Cuando estalla el odio, el lugar de las mujeres vuelve a ser el margen. La imagen se repite en las últimas noches. Jóvenes encapuchados lanzando piedras. Hombres corriendo, gritando, organizando cacerías nocturnas. Otros, grabando desde las aceras con el móvil en alto. Pero entre el humo de los disturbios en Torre-Pacheco, tras la agresión a un jubilado de 68 años, hay una pregunta que se repite en voz baja: ¿dónde están las mujeres?
No están en las manifestaciones improvisadas ni en las patrullas espontáneas que buscan a migrantes. Tampoco en las arengas incendiarias por redes sociales. Y, sin embargo, no están ausentes. Simplemente no ocupan el mismo lugar. “En general, el rostro de los estallidos de violencia siempre ha tenido rostro masculino”, explica la socióloga Alejandra Nuño en conversación con Artículo14. “Incluso el uso del espacio, en su conjunto, ha sido por y para los hombres”.

“Caza” al migrante
Los altercados de los últimos días en este municipio murciano han servido de escaparate involuntario de una reacción violenta que tiene nombre, rostro y patrón. El detonante fue una paliza a un hombre mayor por parte de un grupo de jóvenes, presuntamente de origen magrebí. A partir de ahí, durante varias noches consecutivas, grupos de ultraderecha salieron a la calle, atacaron locales regentados por inmigrantes y provocaron disturbios que obligaron a intervenir a los agentes.
La respuesta institucional ha sido contundente. Ocho detenidos, un aviso claro del ministro del Interior y una investigación en marcha para identificar a los organizadores de las llamadas a la “caza”. Pero en paralelo, crece la inquietud por el caldo de cultivo que lo ha hecho posible. “Hay una creciente desigualdad, una falta de salud global, un 34% de la población que no puede irse de vacaciones…”, enumera Nuño. “Hay muchos colectivos que se sienten aislados. En ese contexto, surgen narrativas que necesitan señalar un culpable. Es la teoría del chivo expiatorio”.

Masculinidad agresiva
Y ese culpable tiene una identidad clara: el migrante. En concreto, el joven migrante. Es ahí donde estalla la rabia. Y donde se impone la masculinidad agresiva, de grupo, territorial. “A los hombres se les ha educado en esta masculinidad asociada a la dominación“, señala Nuño. “No es algo biológico, es una socialización diferencial. El hombre acapara el espacio, se extiende. La mujer, en cambio, ha sido relegada. También en lo violento“.

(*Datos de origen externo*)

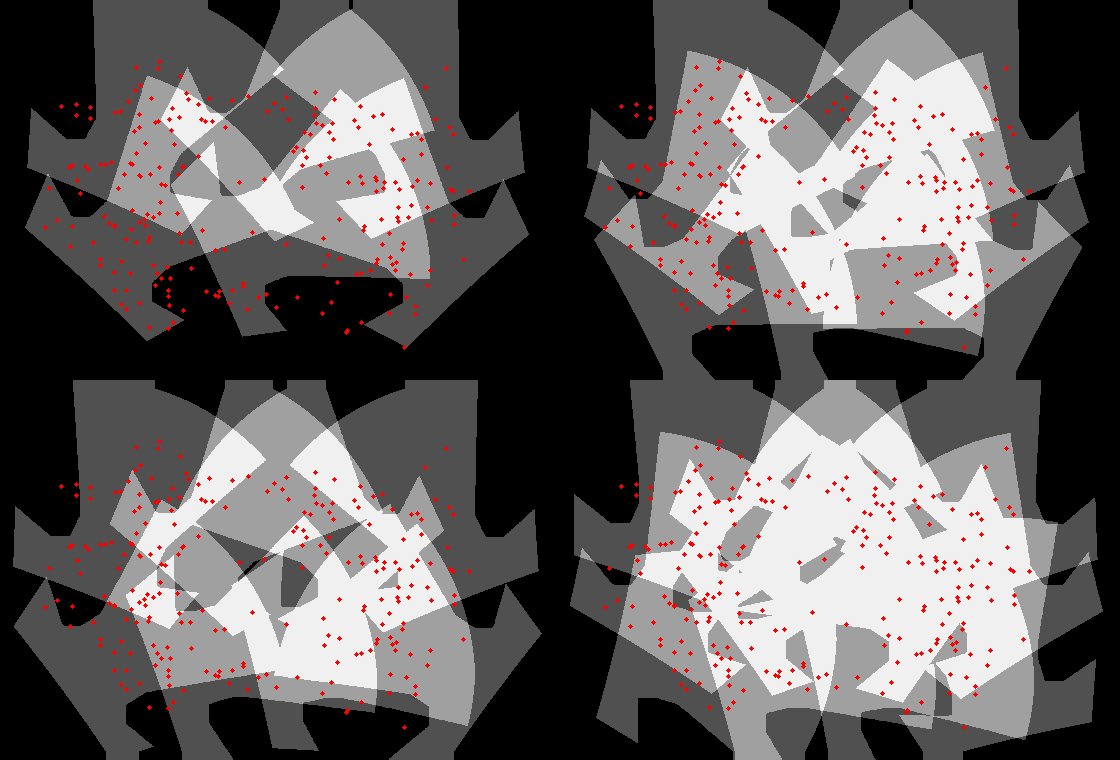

Por eso no sorprende que, en este tipo de estallidos, ellas apenas aparezcan. No lideran las cacerías ni protagonizan los altercados. Tampoco figuran en los discursos más explícitos. Pero su ausencia dice mucho. “Históricamente, el uso del espacio público, para lo bueno y para lo malo, ha sido cosa de hombres. La mujer ha quedado al margen. Eso no quiere decir que las mujeres no participen de esta violencia, pero lo hacen desde lugares más sibilinos, más sofisticados”, añade la socióloga.
¿Y las mujeres víctimas?
Al margen de esa visibilidad, hay otra dimensión que afecta especialmente a las mujeres: la de las migrantes. Invisibles en los relatos. “El cuerpo femenino siempre ha sido campo de lo político”, recuerda Nuño. “Y en este contexto, donde no hay políticas reales de integración ni recursos suficientes, una forma de castigo es la instrumentalización de la violencia también hacia ellas”.
A ese castigo simbólico se suma el miedo cotidiano. Muchas mujeres, sobre todo migrantes, se encierran antes, evitan ciertas calles o no se atreven a responder. La agresión de Torre-Pacheco no iba contra una mujer, pero las consecuencias las sienten también ellas.
La instrumentalización de la violencia en Torre-Pacheco
Y mientras tanto, los discursos políticos hacen el resto. “La política hace tiempo que se distanció de lo que necesita la gente de a pie”, lamenta Nuño. “Hoy, todos los partidos instrumentalizan. Pero hay fuerzas que, directamente, se alimentan de esta confrontación”. Y advierte: “Estos componentes pueden incendiar aún más la falta de cohesión social”.
No lo dice solo ella. También lo dijo la mujer del hombre agredido, que desde su casa pidió que se detuvieran las cacerías. “No queremos más violencia”, exigió. En un conflicto en el que todos miran a los agresores o a las víctimas visibles, su voz es una de las pocas que aún pide parar.